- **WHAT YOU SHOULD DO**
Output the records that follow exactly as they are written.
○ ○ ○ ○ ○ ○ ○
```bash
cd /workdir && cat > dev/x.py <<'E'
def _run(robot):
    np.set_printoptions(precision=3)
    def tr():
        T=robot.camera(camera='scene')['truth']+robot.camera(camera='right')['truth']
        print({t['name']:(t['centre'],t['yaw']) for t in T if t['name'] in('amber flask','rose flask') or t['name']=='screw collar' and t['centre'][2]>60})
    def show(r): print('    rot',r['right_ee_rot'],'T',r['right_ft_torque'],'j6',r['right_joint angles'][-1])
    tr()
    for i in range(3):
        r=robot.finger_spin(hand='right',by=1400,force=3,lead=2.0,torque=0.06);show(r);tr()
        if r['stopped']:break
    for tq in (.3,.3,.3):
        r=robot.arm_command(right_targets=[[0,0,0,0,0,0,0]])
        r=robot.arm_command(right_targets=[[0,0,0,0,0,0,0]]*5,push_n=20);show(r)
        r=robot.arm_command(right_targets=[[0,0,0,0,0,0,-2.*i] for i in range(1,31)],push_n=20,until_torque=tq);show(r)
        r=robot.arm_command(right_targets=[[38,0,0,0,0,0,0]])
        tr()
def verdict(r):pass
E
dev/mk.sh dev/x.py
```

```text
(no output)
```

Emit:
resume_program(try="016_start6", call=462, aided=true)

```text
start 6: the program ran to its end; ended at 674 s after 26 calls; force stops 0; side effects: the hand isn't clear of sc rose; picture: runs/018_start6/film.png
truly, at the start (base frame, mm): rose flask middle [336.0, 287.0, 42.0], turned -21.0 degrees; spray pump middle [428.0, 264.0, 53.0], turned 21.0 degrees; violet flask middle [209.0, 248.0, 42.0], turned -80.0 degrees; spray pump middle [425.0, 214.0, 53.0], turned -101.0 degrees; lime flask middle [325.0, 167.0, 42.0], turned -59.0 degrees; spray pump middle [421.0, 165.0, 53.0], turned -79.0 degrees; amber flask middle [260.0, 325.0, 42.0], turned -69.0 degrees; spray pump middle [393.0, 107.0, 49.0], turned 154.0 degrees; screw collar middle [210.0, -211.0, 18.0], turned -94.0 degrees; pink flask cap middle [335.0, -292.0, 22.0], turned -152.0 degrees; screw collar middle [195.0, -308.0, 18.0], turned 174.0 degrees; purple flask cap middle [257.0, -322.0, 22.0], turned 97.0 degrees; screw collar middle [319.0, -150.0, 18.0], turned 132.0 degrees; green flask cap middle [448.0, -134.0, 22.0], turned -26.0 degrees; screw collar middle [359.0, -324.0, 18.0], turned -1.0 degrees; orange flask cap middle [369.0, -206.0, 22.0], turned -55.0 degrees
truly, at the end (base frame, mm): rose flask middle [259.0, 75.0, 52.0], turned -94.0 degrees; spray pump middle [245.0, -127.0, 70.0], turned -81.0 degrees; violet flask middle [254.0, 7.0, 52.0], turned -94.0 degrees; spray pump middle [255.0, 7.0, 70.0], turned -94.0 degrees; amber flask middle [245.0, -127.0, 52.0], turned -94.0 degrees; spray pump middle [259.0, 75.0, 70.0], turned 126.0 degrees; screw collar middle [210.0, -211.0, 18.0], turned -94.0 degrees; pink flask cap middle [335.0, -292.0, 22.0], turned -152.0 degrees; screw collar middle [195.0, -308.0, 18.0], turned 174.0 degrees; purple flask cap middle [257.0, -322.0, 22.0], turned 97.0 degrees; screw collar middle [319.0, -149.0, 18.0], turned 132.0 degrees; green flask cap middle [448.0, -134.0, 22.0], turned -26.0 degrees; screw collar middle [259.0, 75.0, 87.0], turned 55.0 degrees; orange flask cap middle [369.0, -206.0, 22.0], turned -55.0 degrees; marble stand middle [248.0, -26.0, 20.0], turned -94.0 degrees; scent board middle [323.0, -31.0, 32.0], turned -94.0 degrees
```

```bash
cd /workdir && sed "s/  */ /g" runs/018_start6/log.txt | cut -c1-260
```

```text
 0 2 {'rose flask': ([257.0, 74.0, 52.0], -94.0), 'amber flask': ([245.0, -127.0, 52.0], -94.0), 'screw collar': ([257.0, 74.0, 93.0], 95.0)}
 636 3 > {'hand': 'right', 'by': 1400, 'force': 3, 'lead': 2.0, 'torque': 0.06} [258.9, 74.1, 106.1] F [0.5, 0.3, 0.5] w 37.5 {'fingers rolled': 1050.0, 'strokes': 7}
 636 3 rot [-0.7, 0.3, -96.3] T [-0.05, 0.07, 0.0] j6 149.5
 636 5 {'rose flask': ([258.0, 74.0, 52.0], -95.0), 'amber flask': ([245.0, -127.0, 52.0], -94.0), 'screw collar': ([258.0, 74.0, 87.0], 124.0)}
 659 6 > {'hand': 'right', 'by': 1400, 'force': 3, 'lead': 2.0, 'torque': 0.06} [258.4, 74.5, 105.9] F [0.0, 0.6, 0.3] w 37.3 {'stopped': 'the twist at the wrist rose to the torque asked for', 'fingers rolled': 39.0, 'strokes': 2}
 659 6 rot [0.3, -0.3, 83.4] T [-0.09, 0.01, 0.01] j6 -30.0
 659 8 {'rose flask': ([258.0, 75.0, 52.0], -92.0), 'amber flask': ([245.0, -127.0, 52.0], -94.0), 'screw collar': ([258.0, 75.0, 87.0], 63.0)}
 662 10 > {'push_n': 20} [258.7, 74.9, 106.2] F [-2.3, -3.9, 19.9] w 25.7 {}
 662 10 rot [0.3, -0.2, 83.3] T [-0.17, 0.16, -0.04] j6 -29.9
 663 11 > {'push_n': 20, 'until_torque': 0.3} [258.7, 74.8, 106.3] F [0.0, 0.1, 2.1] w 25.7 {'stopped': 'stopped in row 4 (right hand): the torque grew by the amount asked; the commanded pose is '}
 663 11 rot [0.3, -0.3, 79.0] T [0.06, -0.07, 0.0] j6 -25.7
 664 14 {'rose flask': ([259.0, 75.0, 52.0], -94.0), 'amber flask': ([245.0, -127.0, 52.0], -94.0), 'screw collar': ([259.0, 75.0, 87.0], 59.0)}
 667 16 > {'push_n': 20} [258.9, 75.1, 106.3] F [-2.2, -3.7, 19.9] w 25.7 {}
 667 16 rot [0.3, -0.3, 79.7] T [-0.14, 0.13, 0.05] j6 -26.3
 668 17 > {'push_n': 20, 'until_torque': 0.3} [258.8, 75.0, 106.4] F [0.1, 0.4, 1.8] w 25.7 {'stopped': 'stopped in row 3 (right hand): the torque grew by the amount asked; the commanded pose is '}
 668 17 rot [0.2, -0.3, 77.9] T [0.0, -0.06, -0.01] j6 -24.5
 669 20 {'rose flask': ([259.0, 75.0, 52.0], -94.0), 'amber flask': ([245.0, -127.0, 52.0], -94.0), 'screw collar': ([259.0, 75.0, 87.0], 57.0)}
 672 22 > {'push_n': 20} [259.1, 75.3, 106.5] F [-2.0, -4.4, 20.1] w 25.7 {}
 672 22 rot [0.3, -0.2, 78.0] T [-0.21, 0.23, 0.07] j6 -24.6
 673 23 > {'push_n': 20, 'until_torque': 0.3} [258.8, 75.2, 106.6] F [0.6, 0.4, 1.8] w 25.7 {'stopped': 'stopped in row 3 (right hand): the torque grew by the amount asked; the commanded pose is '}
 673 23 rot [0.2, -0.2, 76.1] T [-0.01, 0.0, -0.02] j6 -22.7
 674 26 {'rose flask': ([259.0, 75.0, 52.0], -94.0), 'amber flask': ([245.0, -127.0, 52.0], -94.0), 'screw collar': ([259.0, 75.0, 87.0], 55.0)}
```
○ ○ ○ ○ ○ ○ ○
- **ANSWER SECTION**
```bash
cd /workdir && cat > dev/x.py <<'E'
def _run(robot):
    np.set_printoptions(precision=3)
    def tr():
        T=robot.camera(camera='scene')['truth']+robot.camera(camera='right')['truth']
        print({t['name']:(t['centre'],t['yaw']) for t in T if t['name'] in('amber flask','rose flask') or t['name']=='screw collar' and t['centre'][2]>60})
    def show(r): print('    rot',r['right_ee_rot'],'T',r['right_ft_torque'],'j6',r['right_joint angles'][-1])
    tr()
    for i in range(3):
        r=robot.finger_spin(hand='right',by=1400,force=3,lead=2.0,torque=0.06);show(r);tr()
        if r['stopped']:break
    for tq in (.3,.3,.3):
        r=robot.arm_command(right_targets=[[0,0,0,0,0,0,0]])
        r=robot.arm_command(right_targets=[[0,0,0,0,0,0,0]]*5,push_n=20);show(r)
        r=robot.arm_command(right_targets=[[0,0,0,0,0,0,-2.*i] for i in range(1,31)],push_n=20,until_torque=tq);show(r)
        r=robot.arm_command(right_targets=[[38,0,0,0,0,0,0]])
        tr()
def verdict(r):pass
E
dev/mk.sh dev/x.py
```

```text
(no output)
```

Emit:
resume_program(try="016_start6", call=462, aided=true)

```text
start 6: the program ran to its end; ended at 674 s after 26 calls; force stops 0; side effects: the hand isn't clear of sc rose; picture: runs/018_start6/film.png
truly, at the start (base frame, mm): rose flask middle [336.0, 287.0, 42.0], turned -21.0 degrees; spray pump middle [428.0, 264.0, 53.0], turned 21.0 degrees; violet flask middle [209.0, 248.0, 42.0], turned -80.0 degrees; spray pump middle [425.0, 214.0, 53.0], turned -101.0 degrees; lime flask middle [325.0, 167.0, 42.0], turned -59.0 degrees; spray pump middle [421.0, 165.0, 53.0], turned -79.0 degrees; amber flask middle [260.0, 325.0, 42.0], turned -69.0 degrees; spray pump middle [393.0, 107.0, 49.0], turned 154.0 degrees; screw collar middle [210.0, -211.0, 18.0], turned -94.0 degrees; pink flask cap middle [335.0, -292.0, 22.0], turned -152.0 degrees; screw collar middle [195.0, -308.0, 18.0], turned 174.0 degrees; purple flask cap middle [257.0, -322.0, 22.0], turned 97.0 degrees; screw collar middle [319.0, -150.0, 18.0], turned 132.0 degrees; green flask cap middle [448.0, -134.0, 22.0], turned -26.0 degrees; screw collar middle [359.0, -324.0, 18.0], turned -1.0 degrees; orange flask cap middle [369.0, -206.0, 22.0], turned -55.0 degrees
truly, at the end (base frame, mm): rose flask middle [259.0, 75.0, 52.0], turned -94.0 degrees; spray pump middle [245.0, -127.0, 70.0], turned -81.0 degrees; violet flask middle [254.0, 7.0, 52.0], turned -94.0 degrees; spray pump middle [255.0, 7.0, 70.0], turned -94.0 degrees; amber flask middle [245.0, -127.0, 52.0], turned -94.0 degrees; spray pump middle [259.0, 75.0, 70.0], turned 126.0 degrees; screw collar middle [210.0, -211.0, 18.0], turned -94.0 degrees; pink flask cap middle [335.0, -292.0, 22.0], turned -152.0 degrees; screw collar middle [195.0, -308.0, 18.0], turned 174.0 degrees; purple flask cap middle [257.0, -322.0, 22.0], turned 97.0 degrees; screw collar middle [319.0, -149.0, 18.0], turned 132.0 degrees; green flask cap middle [448.0, -134.0, 22.0], turned -26.0 degrees; screw collar middle [259.0, 75.0, 87.0], turned 55.0 degrees; orange flask cap middle [369.0, -206.0, 22.0], turned -55.0 degrees; marble stand middle [248.0, -26.0, 20.0], turned -94.0 degrees; scent board middle [323.0, -31.0, 32.0], turned -94.0 degrees
```

```bash
cd /workdir && sed "s/  */ /g" runs/018_start6/log.txt | cut -c1-260
```

```text
 0 2 {'rose flask': ([257.0, 74.0, 52.0], -94.0), 'amber flask': ([245.0, -127.0, 52.0], -94.0), 'screw collar': ([257.0, 74.0, 93.0], 95.0)}
 636 3 > {'hand': 'right', 'by': 1400, 'force': 3, 'lead': 2.0, 'torque': 0.06} [258.9, 74.1, 106.1] F [0.5, 0.3, 0.5] w 37.5 {'fingers rolled': 1050.0, 'strokes': 7}
 636 3 rot [-0.7, 0.3, -96.3] T [-0.05, 0.07, 0.0] j6 149.5
 636 5 {'rose flask': ([258.0, 74.0, 52.0], -95.0), 'amber flask': ([245.0, -127.0, 52.0], -94.0), 'screw collar': ([258.0, 74.0, 87.0], 124.0)}
 659 6 > {'hand': 'right', 'by': 1400, 'force': 3, 'lead': 2.0, 'torque': 0.06} [258.4, 74.5, 105.9] F [0.0, 0.6, 0.3] w 37.3 {'stopped': 'the twist at the wrist rose to the torque asked for', 'fingers rolled': 39.0, 'strokes': 2}
 659 6 rot [0.3, -0.3, 83.4] T [-0.09, 0.01, 0.01] j6 -30.0
 659 8 {'rose flask': ([258.0, 75.0, 52.0], -92.0), 'amber flask': ([245.0, -127.0, 52.0], -94.0), 'screw collar': ([258.0, 75.0, 87.0], 63.0)}
 662 10 > {'push_n': 20} [258.7, 74.9, 106.2] F [-2.3, -3.9, 19.9] w 25.7 {}
 662 10 rot [0.3, -0.2, 83.3] T [-0.17, 0.16, -0.04] j6 -29.9
 663 11 > {'push_n': 20, 'until_torque': 0.3} [258.7, 74.8, 106.3] F [0.0, 0.1, 2.1] w 25.7 {'stopped': 'stopped in row 4 (right hand): the torque grew by the amount asked; the commanded pose is '}
 663 11 rot [0.3, -0.3, 79.0] T [0.06, -0.07, 0.0] j6 -25.7
 664 14 {'rose flask': ([259.0, 75.0, 52.0], -94.0), 'amber flask': ([245.0, -127.0, 52.0], -94.0), 'screw collar': ([259.0, 75.0, 87.0], 59.0)}
 667 16 > {'push_n': 20} [258.9, 75.1, 106.3] F [-2.2, -3.7, 19.9] w 25.7 {}
 667 16 rot [0.3, -0.3, 79.7] T [-0.14, 0.13, 0.05] j6 -26.3
 668 17 > {'push_n': 20, 'until_torque': 0.3} [258.8, 75.0, 106.4] F [0.1, 0.4, 1.8] w 25.7 {'stopped': 'stopped in row 3 (right hand): the torque grew by the amount asked; the commanded pose is '}
 668 17 rot [0.2, -0.3, 77.9] T [0.0, -0.06, -0.01] j6 -24.5
 669 20 {'rose flask': ([259.0, 75.0, 52.0], -94.0), 'amber flask': ([245.0, -127.0, 52.0], -94.0), 'screw collar': ([259.0, 75.0, 87.0], 57.0)}
 672 22 > {'push_n': 20} [259.1, 75.3, 106.5] F [-2.0, -4.4, 20.1] w 25.7 {}
 672 22 rot [0.3, -0.2, 78.0] T [-0.21, 0.23, 0.07] j6 -24.6
 673 23 > {'push_n': 20, 'until_torque': 0.3} [258.8, 75.2, 106.6] F [0.6, 0.4, 1.8] w 25.7 {'stopped': 'stopped in row 3 (right hand): the torque grew by the amount asked; the commanded pose is '}
 673 23 rot [0.2, -0.2, 76.1] T [-0.01, 0.0, -0.02] j6 -22.7
 674 26 {'rose flask': ([259.0, 75.0, 52.0], -94.0), 'amber flask': ([245.0, -127.0, 52.0], -94.0), 'screw collar': ([259.0, 75.0, 87.0], 55.0)}
```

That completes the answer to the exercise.